Publicado 21/09/2021 18:15CET

Afganistán.- Qatar defiende el diálogo con los talibán y mantener la ayuda humanitaria a Afganistán

Vehículos con milicianos talibán en Kandahar
Vehículos con milicianos talibán en Kandahar - SANAULLAH SEAIM / XINHUA NEWS / CONTACTOPHOTO

MADRID, 21 Sep. (EUROPA PRESS) -

El emir de Qatar, Tamim bin Hamad Al Thani, ha defendido este martes ante la Asamblea General de Naciones Unidas la necesidad de dialogar con los talibán en el nuevo escenario político afgano, así como dejar la ayuda humanitaria al margen de cualquier tipo de controversia.

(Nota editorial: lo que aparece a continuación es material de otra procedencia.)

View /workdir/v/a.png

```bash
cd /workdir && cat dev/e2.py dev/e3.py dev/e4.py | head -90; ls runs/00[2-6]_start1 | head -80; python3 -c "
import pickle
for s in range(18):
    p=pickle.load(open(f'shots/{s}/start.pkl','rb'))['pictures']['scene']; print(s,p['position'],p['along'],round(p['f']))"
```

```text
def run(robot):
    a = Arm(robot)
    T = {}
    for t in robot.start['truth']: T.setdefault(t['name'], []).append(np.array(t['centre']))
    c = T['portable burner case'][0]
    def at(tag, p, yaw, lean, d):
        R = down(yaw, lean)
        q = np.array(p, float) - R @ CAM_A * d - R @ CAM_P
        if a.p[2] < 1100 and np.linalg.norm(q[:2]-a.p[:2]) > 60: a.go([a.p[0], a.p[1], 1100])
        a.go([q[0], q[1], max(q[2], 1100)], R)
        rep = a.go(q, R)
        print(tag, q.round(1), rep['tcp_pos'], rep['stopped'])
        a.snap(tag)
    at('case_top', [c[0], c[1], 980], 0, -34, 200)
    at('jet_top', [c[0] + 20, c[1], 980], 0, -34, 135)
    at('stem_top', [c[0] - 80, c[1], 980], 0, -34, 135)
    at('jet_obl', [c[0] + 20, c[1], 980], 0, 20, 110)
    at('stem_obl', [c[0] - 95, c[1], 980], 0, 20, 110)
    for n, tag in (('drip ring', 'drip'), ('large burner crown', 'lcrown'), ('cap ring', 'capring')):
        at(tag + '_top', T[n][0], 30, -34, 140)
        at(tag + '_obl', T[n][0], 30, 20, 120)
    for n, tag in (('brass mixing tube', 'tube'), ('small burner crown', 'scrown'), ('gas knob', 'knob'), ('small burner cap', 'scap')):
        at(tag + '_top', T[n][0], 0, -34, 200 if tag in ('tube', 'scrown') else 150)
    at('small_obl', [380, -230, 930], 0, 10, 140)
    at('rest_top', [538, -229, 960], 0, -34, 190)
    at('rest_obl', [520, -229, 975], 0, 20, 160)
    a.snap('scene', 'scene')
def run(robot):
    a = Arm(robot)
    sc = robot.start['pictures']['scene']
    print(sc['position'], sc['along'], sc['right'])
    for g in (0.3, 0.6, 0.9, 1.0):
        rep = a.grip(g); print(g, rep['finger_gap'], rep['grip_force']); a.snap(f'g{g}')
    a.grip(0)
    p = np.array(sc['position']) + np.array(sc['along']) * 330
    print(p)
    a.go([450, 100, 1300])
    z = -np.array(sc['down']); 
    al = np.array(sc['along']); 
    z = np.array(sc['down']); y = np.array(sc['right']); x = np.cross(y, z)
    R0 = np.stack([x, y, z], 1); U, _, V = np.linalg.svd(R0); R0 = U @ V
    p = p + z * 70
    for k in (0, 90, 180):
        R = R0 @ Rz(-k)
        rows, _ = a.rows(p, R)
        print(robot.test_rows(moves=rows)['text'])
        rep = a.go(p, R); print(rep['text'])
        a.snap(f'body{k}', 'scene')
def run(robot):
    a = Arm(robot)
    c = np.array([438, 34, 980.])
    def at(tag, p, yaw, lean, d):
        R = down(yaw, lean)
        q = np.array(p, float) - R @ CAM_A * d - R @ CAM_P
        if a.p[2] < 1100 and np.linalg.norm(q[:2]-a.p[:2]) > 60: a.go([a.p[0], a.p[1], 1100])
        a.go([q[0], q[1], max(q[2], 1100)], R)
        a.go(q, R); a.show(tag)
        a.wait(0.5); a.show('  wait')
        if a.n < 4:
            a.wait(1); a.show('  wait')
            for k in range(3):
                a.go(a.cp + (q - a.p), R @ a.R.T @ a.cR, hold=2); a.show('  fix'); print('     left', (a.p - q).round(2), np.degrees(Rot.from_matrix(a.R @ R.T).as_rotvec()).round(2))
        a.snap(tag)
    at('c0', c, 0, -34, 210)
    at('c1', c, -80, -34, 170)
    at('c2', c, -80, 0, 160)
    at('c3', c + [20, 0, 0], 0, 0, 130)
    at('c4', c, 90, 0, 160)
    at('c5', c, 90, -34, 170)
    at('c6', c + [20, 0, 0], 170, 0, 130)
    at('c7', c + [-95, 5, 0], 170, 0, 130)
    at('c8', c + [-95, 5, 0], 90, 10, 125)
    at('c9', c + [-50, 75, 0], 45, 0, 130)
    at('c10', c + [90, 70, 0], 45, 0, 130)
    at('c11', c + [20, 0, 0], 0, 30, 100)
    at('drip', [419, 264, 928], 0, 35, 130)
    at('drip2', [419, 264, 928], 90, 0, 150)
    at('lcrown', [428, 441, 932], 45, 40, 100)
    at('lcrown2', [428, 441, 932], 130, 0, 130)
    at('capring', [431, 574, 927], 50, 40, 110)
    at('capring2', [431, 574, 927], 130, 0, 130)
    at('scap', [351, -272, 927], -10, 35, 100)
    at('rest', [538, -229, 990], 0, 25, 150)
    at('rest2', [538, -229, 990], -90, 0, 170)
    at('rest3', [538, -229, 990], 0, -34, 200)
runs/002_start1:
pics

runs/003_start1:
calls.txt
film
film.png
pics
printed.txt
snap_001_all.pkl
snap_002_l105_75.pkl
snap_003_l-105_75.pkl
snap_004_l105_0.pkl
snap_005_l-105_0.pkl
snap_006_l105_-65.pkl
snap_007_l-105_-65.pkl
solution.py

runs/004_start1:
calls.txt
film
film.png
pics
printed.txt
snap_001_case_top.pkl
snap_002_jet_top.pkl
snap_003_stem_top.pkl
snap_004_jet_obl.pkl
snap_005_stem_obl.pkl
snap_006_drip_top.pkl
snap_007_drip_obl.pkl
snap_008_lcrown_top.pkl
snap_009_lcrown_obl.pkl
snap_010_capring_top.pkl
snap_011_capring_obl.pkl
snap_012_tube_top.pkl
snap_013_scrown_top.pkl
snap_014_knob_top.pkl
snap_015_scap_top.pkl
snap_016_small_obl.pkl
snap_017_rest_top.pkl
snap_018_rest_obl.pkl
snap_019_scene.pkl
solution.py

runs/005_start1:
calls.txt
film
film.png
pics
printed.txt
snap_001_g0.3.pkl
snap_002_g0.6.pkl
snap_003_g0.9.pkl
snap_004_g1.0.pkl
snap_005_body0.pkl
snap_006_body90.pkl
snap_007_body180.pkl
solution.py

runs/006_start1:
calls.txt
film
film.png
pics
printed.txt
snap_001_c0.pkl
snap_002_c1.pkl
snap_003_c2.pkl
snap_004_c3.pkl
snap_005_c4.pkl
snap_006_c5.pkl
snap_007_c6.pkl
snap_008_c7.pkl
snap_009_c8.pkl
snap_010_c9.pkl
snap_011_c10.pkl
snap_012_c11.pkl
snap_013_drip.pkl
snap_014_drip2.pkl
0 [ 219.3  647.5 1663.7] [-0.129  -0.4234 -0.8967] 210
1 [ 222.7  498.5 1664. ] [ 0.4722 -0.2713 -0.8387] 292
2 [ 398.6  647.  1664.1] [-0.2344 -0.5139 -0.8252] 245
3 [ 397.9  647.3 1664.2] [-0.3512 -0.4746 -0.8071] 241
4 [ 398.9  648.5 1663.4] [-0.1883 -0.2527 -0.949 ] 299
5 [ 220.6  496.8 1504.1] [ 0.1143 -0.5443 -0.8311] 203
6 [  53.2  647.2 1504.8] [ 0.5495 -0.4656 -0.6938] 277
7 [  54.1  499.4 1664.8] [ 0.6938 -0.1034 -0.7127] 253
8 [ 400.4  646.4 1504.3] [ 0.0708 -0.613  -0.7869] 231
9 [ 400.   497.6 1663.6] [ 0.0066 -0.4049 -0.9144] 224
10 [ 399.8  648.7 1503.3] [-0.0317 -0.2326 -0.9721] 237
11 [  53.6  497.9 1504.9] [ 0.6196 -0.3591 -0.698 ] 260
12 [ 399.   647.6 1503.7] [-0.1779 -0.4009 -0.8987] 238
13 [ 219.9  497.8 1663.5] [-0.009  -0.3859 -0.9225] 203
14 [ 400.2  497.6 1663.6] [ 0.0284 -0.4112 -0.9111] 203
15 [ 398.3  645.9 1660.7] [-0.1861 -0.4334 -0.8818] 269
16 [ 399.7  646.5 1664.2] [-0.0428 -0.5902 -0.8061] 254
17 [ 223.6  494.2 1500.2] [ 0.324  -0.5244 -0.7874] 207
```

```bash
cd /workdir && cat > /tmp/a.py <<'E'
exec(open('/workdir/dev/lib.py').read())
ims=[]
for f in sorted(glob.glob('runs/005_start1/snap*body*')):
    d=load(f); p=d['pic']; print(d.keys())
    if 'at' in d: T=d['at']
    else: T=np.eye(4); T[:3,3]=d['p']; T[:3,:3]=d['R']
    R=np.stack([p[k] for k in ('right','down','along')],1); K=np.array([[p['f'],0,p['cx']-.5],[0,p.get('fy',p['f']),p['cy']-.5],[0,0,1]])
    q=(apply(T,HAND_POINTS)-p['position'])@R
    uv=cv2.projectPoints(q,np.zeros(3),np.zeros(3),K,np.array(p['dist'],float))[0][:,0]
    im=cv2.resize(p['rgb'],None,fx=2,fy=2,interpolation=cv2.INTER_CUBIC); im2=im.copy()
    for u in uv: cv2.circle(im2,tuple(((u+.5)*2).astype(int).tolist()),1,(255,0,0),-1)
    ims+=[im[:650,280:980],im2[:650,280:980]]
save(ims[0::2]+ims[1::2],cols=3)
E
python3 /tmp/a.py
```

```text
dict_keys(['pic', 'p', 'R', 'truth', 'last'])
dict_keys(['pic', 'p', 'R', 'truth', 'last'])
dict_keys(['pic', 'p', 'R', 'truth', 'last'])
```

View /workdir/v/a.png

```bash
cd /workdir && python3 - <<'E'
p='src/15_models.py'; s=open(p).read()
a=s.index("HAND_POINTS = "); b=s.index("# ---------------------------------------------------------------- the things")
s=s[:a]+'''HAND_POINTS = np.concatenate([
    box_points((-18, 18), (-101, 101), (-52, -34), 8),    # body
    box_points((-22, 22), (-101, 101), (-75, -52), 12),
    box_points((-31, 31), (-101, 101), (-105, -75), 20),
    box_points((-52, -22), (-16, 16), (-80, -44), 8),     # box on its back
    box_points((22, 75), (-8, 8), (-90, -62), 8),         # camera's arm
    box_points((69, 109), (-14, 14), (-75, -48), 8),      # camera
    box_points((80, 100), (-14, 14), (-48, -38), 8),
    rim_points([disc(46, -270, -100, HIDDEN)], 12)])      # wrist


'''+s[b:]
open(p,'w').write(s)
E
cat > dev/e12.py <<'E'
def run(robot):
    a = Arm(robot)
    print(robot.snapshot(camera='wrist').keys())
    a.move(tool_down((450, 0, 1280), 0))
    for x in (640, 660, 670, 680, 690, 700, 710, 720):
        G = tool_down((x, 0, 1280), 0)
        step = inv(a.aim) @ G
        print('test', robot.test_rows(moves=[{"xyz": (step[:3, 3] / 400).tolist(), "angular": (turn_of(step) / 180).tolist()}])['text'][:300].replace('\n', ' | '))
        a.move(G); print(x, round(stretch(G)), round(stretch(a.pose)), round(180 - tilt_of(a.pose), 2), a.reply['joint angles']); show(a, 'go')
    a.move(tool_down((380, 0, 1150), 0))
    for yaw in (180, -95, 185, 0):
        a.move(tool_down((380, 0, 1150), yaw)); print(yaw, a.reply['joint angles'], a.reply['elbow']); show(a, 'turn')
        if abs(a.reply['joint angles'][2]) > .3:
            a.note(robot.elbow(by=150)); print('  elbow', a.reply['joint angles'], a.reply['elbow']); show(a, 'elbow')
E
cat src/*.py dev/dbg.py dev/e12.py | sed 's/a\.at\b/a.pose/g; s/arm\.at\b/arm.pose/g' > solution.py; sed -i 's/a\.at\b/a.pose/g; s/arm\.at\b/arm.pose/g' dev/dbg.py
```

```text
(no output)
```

El dirigente qatarí ha admitido el "punto de inflexión" que ha supuesto para Afganistán la fulgurante ofensiva talibán, que derivó el 15 de agosto en la toma de Kabul por parte de la insurgencia y en el control político 'de facto' de todo el país.

Al Thani, que ha defendido el compromiso de su país con las evacuaciones internacionales desde Kabul --un "deber humanitario", ha apuntado--, ha subrayado que "la guerra no es ninguna solución" a los conflictos y, por tanto, debe haber diálogo entre las partes.

En este sentido, y aunque considera que son los propios afganos quienes deben decidir su futuro, ha sugerido también patrones de comportamiento a la comunidad internacional, por ejemplo "separando la ayuda humanitaria de las divergencias políticas" y manteniendo el diálogo con los talibán.

El emir ha considerado "importante" este diálogo, ya que considera que el boicot solo servirá para aumentar la polarización en Afganistán. "No es una cuestión de victoria o derrota", ha apostillado durante la principal sesión de la Asamblea General, a la que ha acudido precisamente el embajador del depuesto Gobierno afgano.

Qatar ha acogido en estos últimos años la oficina política de los talibán, responsable del acuerdo sellado en 2020 con Estados Unidos y que ha terminado derivando en la salida de todas las tropas internacionales. Al Thani ha prometido que hará "todo lo posible" para conservar los logros alcanzados.

El dirigente qatarí ha sugerido que situaciones como la de Afganistán demuestran que "no se puede imponer un Estado desde el exterior", estableciendo una diferencia entre lo que supone "cumplir con el deber" por parte de un país extranjero e "imponer la tutela".